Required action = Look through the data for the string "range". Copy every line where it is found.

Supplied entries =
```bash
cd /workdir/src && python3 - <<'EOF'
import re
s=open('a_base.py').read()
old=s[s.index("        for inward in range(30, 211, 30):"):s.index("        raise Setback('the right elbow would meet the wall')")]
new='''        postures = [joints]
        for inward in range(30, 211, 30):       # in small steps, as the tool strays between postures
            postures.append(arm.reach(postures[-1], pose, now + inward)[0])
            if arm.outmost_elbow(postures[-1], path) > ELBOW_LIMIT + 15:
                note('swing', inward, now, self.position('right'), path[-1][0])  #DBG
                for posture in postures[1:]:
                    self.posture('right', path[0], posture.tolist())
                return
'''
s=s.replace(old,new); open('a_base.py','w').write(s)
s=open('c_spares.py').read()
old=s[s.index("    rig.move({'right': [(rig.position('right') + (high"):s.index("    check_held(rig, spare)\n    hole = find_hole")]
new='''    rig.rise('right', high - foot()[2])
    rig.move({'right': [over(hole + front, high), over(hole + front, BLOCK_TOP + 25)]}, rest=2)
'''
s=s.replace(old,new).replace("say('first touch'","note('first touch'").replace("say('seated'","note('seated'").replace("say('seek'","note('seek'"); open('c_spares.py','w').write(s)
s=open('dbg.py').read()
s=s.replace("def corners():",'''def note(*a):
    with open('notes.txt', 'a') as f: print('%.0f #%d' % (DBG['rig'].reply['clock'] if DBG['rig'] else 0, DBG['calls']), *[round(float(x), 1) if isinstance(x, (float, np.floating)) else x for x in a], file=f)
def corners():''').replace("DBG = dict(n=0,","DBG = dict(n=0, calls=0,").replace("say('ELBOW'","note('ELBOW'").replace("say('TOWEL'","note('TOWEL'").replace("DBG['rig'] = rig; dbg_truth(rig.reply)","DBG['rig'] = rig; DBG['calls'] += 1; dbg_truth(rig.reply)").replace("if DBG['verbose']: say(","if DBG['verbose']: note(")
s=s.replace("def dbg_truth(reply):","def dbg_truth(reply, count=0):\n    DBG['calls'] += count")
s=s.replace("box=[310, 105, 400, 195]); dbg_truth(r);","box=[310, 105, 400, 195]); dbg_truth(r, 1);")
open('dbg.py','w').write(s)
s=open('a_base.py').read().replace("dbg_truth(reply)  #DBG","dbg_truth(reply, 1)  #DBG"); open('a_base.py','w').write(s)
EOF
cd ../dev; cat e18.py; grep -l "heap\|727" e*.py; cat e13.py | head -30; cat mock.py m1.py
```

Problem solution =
old=s[s.index("        for inward in range(30, 211, 30):"):s.index("        raise Setback('the right elbow would meet the wall')")]
        for inward in range(30, 211, 30):       # in small steps, as the tool strays between postures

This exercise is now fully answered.